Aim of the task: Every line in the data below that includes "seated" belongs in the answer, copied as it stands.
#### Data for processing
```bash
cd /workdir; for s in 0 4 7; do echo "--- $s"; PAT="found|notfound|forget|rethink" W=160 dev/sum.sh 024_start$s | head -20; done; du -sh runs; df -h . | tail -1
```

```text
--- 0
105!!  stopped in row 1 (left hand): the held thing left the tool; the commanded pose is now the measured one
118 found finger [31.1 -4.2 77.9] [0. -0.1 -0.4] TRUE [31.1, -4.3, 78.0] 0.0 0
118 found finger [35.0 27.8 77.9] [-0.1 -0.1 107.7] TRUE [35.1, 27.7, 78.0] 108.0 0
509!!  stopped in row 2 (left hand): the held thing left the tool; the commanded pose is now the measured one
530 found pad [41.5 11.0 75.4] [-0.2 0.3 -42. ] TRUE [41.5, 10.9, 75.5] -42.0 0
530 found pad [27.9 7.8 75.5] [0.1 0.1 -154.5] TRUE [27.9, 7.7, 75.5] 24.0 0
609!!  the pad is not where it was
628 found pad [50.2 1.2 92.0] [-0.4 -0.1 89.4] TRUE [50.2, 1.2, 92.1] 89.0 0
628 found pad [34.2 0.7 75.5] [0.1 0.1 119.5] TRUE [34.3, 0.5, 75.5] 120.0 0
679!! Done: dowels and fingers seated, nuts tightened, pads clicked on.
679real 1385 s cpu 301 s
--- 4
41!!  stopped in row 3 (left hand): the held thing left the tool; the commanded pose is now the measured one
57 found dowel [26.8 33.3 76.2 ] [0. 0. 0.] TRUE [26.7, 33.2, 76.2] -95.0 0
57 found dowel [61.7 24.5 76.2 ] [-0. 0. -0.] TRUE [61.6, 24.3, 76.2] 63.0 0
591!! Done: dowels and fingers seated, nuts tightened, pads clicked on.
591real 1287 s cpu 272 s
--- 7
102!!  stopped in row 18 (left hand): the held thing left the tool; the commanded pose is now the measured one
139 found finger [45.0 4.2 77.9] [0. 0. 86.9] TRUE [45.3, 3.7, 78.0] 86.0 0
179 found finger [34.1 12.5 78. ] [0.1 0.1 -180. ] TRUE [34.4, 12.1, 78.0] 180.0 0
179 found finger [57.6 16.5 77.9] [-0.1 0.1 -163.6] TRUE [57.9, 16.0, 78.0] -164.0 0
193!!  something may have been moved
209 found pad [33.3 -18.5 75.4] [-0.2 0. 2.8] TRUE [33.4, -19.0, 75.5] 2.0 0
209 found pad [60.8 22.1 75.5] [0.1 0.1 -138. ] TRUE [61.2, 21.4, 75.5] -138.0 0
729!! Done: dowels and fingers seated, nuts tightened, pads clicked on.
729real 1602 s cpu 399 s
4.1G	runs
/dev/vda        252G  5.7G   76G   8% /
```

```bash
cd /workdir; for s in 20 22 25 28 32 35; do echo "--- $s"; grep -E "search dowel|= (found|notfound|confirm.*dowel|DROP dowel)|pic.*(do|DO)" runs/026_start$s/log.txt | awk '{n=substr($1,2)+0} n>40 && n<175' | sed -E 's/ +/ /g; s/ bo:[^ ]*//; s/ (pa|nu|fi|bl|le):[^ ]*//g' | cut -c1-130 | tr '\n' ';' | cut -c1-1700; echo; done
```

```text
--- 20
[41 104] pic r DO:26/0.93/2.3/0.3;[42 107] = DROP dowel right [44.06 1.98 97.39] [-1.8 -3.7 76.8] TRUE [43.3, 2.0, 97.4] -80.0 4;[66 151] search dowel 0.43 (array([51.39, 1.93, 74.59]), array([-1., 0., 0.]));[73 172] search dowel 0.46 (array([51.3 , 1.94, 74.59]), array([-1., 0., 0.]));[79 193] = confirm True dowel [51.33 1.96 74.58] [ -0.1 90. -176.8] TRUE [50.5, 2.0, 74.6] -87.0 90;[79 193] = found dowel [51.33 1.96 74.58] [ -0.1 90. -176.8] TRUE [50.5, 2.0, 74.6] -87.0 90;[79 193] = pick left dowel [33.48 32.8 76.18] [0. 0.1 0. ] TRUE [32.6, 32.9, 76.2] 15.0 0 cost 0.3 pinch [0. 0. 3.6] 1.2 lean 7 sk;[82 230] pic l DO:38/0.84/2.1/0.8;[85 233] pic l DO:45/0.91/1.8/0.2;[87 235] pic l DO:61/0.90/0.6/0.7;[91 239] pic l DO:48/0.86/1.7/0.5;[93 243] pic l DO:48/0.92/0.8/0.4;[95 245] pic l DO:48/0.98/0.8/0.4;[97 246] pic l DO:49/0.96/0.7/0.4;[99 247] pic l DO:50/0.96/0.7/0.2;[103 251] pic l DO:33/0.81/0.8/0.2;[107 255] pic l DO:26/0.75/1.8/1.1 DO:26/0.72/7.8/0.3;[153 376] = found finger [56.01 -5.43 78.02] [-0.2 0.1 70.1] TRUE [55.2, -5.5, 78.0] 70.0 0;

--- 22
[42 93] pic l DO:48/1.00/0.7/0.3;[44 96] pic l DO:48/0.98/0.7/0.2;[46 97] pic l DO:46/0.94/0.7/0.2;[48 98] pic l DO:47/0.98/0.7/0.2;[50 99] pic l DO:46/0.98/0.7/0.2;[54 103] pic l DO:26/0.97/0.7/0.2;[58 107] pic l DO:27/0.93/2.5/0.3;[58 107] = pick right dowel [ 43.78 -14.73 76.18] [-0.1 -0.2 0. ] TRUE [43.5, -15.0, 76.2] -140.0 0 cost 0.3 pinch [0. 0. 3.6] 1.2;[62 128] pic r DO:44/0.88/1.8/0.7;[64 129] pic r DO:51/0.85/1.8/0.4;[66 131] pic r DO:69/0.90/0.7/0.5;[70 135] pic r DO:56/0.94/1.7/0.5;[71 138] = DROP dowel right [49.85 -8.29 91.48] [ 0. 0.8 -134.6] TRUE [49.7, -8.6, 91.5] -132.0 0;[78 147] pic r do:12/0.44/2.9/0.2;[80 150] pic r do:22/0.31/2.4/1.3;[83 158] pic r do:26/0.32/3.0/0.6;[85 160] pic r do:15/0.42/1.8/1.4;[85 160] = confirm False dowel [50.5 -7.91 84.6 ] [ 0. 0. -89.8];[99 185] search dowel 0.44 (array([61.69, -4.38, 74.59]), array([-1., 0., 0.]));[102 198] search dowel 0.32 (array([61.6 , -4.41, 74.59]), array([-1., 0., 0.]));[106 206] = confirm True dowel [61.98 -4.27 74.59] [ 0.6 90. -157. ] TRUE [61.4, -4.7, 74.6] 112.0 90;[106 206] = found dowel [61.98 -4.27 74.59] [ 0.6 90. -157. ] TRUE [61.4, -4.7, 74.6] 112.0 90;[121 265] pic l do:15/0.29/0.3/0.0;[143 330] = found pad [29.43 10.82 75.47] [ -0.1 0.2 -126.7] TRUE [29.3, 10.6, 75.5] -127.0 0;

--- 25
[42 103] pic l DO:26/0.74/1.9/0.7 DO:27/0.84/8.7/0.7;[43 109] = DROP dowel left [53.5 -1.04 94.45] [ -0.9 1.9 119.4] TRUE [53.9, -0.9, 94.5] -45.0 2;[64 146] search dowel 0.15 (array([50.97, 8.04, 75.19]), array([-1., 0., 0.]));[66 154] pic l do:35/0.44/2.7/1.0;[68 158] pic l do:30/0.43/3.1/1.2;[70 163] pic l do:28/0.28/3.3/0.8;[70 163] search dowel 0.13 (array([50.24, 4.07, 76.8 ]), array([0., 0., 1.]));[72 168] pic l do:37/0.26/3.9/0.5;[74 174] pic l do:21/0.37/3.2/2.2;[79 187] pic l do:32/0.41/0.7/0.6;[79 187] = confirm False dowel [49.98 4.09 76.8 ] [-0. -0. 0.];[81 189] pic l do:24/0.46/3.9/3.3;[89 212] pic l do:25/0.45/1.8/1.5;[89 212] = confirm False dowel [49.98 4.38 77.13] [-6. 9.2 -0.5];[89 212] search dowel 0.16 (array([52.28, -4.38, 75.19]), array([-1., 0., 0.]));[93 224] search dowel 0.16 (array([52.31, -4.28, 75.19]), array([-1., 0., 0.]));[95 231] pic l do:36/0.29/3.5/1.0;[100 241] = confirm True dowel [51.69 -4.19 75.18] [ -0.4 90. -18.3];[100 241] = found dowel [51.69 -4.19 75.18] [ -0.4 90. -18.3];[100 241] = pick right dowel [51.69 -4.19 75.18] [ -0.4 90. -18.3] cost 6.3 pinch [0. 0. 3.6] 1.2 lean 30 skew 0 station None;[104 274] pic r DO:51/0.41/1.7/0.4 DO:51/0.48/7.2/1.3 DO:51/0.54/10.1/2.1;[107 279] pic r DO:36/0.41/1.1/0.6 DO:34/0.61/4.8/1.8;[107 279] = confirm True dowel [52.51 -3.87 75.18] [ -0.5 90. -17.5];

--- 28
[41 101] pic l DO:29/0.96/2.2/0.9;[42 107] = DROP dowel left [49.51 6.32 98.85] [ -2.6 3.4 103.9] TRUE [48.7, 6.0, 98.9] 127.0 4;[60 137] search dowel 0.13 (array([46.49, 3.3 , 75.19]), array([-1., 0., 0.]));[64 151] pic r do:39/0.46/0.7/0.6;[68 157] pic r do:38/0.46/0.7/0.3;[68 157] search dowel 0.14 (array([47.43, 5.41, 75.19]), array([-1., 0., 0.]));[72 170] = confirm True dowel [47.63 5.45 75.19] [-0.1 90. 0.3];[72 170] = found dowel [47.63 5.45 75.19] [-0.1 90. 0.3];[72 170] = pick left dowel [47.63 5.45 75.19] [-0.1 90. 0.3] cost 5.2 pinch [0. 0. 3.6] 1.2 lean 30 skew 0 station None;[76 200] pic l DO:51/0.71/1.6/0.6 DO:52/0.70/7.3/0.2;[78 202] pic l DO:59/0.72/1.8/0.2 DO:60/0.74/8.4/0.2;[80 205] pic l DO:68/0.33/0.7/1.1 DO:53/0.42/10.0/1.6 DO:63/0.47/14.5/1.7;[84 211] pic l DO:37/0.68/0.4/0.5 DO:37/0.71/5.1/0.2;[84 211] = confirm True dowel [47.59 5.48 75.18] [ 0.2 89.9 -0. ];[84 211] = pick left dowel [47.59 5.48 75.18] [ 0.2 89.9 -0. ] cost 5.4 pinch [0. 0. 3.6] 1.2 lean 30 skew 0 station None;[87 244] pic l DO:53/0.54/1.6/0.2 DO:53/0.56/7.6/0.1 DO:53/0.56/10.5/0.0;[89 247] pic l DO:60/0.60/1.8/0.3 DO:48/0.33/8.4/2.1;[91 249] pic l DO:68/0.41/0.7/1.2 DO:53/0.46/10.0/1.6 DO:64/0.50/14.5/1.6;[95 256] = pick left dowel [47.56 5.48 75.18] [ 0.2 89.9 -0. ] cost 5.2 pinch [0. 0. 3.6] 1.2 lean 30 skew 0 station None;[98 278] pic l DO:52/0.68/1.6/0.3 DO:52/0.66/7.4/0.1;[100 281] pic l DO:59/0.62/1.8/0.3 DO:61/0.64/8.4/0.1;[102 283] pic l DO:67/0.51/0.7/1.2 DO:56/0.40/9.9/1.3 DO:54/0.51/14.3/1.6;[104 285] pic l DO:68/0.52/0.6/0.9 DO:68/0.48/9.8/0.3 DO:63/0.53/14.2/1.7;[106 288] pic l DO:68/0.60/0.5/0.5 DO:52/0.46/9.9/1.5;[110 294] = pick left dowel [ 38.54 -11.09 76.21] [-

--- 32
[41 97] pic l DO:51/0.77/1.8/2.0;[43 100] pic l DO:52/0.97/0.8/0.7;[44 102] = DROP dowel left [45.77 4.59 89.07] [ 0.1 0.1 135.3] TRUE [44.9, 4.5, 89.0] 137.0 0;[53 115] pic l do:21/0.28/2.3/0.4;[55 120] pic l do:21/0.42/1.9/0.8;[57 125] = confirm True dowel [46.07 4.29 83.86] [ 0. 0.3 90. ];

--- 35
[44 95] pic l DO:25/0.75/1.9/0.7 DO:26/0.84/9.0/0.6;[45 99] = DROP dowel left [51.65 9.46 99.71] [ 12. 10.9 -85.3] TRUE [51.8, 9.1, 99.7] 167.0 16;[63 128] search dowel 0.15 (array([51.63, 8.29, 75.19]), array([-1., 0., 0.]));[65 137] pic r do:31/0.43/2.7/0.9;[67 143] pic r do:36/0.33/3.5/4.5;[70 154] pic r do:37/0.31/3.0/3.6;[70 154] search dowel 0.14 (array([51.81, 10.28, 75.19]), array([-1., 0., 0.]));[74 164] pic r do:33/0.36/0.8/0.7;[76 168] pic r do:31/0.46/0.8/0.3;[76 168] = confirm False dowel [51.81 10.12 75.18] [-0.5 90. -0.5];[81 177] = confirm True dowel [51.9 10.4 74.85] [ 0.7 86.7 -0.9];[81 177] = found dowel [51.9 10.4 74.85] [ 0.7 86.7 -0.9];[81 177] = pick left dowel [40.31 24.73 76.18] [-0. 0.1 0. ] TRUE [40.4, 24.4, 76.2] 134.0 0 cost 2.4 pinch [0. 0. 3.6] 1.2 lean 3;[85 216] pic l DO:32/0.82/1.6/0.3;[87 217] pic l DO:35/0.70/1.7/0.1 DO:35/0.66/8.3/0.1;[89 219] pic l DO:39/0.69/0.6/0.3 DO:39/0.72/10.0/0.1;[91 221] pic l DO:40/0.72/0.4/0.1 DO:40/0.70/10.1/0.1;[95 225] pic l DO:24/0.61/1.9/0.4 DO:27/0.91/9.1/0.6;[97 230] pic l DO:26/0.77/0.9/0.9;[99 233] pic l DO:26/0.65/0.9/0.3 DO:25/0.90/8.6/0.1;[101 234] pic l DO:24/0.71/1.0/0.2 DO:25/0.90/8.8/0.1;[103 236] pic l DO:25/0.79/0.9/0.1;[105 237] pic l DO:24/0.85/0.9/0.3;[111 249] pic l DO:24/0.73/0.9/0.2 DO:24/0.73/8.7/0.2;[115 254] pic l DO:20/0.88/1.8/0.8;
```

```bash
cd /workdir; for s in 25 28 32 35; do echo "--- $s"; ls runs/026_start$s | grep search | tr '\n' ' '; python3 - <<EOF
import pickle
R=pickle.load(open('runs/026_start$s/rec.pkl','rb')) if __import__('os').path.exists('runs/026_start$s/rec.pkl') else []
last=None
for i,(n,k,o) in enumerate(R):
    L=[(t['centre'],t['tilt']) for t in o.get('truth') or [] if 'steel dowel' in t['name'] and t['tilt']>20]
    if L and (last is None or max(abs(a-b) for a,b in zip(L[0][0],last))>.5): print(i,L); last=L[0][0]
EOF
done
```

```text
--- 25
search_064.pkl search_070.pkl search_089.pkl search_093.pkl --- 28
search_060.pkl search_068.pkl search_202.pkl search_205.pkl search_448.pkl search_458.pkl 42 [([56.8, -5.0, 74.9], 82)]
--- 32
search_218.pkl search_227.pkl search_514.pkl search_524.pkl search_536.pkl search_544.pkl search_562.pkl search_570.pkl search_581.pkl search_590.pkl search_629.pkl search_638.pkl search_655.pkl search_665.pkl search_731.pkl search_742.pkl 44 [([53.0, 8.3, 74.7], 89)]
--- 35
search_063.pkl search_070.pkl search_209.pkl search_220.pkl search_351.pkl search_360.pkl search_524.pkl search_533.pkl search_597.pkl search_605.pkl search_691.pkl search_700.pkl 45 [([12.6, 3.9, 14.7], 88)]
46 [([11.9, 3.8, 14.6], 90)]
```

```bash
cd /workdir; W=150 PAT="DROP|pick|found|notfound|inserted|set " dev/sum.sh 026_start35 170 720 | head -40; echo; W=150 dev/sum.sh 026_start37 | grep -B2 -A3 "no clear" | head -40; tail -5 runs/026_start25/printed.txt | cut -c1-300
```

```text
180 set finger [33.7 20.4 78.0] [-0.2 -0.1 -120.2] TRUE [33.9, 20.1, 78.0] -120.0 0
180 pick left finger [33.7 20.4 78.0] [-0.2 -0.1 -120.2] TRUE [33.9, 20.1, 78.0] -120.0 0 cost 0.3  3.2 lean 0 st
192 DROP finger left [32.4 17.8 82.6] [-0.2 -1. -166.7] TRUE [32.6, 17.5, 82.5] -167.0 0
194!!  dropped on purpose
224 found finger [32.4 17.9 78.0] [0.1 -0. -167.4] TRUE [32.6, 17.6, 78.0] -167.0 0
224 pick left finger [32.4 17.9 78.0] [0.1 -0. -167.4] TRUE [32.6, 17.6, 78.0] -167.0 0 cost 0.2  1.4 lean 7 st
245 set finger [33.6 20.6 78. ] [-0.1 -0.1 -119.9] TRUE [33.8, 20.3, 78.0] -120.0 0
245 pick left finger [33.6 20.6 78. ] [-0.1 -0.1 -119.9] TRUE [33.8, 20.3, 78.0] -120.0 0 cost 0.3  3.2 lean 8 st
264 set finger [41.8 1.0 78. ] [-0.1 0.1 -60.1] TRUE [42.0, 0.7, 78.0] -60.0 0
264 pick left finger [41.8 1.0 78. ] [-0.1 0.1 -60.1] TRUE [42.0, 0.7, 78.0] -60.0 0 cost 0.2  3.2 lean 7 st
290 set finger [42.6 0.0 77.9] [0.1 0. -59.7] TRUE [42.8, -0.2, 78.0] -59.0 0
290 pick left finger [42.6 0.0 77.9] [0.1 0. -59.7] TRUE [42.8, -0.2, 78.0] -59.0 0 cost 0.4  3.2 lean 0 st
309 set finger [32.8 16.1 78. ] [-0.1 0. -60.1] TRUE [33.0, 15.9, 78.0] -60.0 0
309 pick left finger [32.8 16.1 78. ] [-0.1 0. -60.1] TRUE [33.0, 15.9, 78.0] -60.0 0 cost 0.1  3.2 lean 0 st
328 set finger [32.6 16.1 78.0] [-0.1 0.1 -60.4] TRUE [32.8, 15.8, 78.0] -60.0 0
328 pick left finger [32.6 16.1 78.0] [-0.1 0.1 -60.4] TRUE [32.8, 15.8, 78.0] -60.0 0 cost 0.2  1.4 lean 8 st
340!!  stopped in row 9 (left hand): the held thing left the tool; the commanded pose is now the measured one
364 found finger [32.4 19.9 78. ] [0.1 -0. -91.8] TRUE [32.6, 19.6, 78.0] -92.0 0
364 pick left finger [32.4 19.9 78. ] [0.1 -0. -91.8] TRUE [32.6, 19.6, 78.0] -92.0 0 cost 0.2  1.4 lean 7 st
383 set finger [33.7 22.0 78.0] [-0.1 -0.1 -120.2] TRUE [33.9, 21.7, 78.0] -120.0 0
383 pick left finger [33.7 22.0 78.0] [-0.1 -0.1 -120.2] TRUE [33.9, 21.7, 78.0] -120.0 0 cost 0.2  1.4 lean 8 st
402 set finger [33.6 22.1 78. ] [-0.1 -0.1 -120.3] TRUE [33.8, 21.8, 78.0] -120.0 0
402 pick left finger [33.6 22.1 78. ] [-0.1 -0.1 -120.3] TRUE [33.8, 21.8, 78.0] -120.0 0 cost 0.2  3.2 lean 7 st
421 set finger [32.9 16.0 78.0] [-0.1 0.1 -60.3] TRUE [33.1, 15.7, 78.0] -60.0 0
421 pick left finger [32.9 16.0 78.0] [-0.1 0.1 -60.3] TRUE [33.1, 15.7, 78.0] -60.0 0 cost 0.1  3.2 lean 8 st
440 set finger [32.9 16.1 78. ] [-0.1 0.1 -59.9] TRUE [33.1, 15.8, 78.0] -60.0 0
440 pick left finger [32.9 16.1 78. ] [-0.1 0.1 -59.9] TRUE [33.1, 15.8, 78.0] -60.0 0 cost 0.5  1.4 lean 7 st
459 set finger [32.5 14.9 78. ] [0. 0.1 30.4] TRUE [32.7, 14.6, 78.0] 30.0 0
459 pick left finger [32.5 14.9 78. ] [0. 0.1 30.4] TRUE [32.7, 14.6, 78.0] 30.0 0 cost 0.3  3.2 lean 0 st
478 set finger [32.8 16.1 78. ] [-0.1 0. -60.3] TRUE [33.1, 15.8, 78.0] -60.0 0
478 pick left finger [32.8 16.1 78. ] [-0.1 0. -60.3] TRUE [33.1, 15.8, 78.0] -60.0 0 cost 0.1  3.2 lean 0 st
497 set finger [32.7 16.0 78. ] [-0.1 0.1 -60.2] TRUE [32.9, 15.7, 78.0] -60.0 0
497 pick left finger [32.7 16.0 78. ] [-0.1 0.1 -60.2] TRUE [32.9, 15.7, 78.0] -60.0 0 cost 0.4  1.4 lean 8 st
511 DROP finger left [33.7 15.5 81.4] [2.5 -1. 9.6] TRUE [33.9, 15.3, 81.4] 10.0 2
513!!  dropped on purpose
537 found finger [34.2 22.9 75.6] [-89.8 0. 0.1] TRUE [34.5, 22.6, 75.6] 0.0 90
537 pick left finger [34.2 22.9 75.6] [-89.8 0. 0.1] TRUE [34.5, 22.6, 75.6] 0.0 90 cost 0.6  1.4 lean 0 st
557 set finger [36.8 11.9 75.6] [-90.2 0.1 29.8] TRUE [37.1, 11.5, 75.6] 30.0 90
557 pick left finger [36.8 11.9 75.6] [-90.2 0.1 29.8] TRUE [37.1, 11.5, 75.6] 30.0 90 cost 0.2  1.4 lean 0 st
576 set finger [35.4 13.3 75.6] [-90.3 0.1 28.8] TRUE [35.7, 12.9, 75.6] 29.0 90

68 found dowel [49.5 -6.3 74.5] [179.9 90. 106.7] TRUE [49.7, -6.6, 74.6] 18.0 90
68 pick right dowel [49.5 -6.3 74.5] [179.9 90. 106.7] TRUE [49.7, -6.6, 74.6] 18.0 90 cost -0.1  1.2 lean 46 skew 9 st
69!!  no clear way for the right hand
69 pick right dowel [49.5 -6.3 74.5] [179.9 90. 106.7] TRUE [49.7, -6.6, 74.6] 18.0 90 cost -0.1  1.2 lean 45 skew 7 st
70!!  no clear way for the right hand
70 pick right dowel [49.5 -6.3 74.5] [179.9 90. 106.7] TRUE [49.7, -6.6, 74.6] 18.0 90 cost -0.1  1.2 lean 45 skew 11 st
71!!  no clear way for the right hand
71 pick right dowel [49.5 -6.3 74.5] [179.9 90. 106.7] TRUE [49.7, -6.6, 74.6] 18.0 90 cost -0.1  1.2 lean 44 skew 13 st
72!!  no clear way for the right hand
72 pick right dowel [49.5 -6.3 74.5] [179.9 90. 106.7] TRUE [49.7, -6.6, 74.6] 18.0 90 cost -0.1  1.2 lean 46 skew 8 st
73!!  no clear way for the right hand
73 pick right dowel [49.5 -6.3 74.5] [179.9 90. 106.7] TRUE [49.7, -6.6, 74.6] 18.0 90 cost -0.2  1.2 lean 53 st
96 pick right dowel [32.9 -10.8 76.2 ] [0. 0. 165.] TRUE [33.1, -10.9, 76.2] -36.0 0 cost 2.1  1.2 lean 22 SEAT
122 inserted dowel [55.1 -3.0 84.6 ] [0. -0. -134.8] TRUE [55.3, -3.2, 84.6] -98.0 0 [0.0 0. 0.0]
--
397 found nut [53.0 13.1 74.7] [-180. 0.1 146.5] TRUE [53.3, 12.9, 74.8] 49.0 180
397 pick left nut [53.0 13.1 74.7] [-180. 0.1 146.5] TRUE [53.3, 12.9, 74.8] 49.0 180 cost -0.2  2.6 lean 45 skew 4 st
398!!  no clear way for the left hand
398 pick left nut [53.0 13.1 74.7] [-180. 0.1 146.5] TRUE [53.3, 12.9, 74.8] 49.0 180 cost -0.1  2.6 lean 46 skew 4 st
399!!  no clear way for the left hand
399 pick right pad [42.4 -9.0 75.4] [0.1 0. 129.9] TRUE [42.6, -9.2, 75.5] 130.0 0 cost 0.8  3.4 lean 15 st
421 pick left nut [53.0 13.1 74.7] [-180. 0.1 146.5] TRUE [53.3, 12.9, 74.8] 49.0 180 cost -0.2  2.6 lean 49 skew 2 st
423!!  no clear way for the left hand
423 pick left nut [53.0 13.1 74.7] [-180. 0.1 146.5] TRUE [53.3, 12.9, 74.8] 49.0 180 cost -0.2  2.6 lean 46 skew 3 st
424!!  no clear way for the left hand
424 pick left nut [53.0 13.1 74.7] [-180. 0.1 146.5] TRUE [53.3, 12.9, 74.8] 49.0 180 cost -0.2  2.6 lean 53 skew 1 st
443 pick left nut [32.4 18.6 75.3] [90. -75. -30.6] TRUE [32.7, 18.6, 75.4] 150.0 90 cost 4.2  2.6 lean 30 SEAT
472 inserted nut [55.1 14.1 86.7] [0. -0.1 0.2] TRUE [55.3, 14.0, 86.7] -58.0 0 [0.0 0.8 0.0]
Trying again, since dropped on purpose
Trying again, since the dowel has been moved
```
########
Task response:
679!! Done: dowels and fingers seated, nuts tightened, pads clicked on.
591!! Done: dowels and fingers seated, nuts tightened, pads clicked on.
729!! Done: dowels and fingers seated, nuts tightened, pads clicked on.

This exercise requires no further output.